At a recent conference, the publisher of South Korea's OhmyNews described "the collaboration between Korean citizens and the online newspaper. ... Eight hours before the start of voting, another candidate who had been supporting [reform candidate Roh Moo Myun], withdrew from the campaign. The conservative newspaper ... was quick to call Korean voters to follow this example and withdraw their support for Roh." However, "the online community of Korean netizens who were backing Roh sprang into action." OhmyNews covered their actions, becoming "the epicenter of reform-minded citizens." Instead of such dynamic coverage, U.S. media "was filled with negative campaign ads" in the months before the U.S. elections.

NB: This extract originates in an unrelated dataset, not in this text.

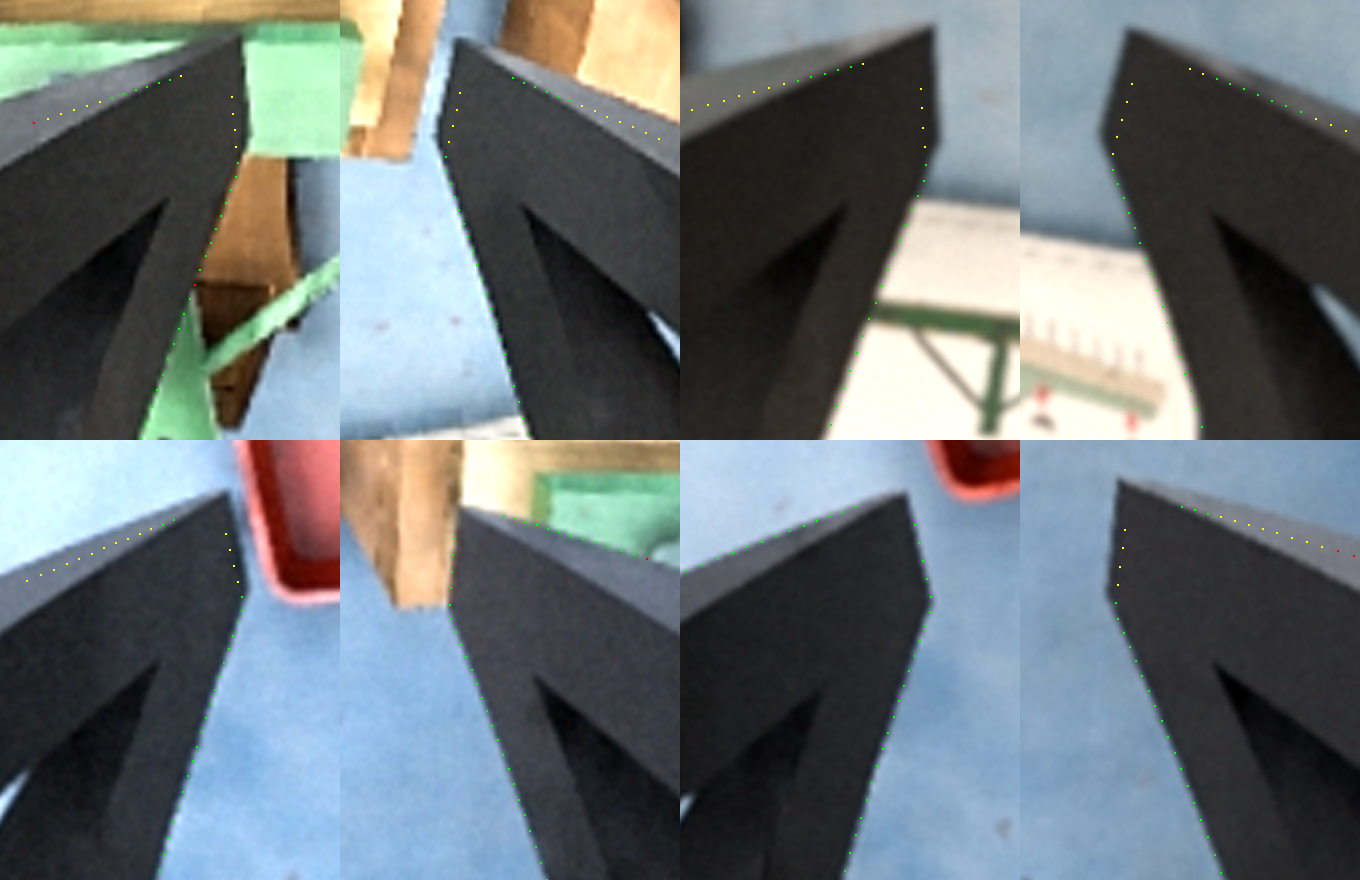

How to Win through SpinTopics: democracy | public relations
The Bush administration "spent $250 million on public relations contracts during its first term, compared with $128 million spent for President Clinton between 1997 and 2000," including $88 million in fiscal year 2004, according to a report by the Democratic staff of the House Government Reform Committee. "While not all public relations spending is illegal or inappropriate, this rapid rise in public relations contracts at a time of growing budget deficits raises questions," stated the report. The Center for Medicare and Medicaid Services spent the most on PR over the past four years, $94 million, and the largest recipient of government PR contracts was Ketchum, at $97 million.
Media MIA on Iraq Deaths
In October 2004, "a study was published in The Lancet, a prestigious British medical journal, concluding that about 100,000 civilians had been killed in Iraq since it was invaded" in March 2003. "Public-health professionals have uniformly praised the paper for its correct methods and notable results," but "many American newspapers and television news programs ignored the study or buried reports about it far from the top headlines." The timing of the paper's publication, days before the U.S. election, "opened the study to charges of political propaganda." The study's lead author "blames the American news media for being embedded not only with the military but also with the military point of view," but also faults himself for not managing the media better.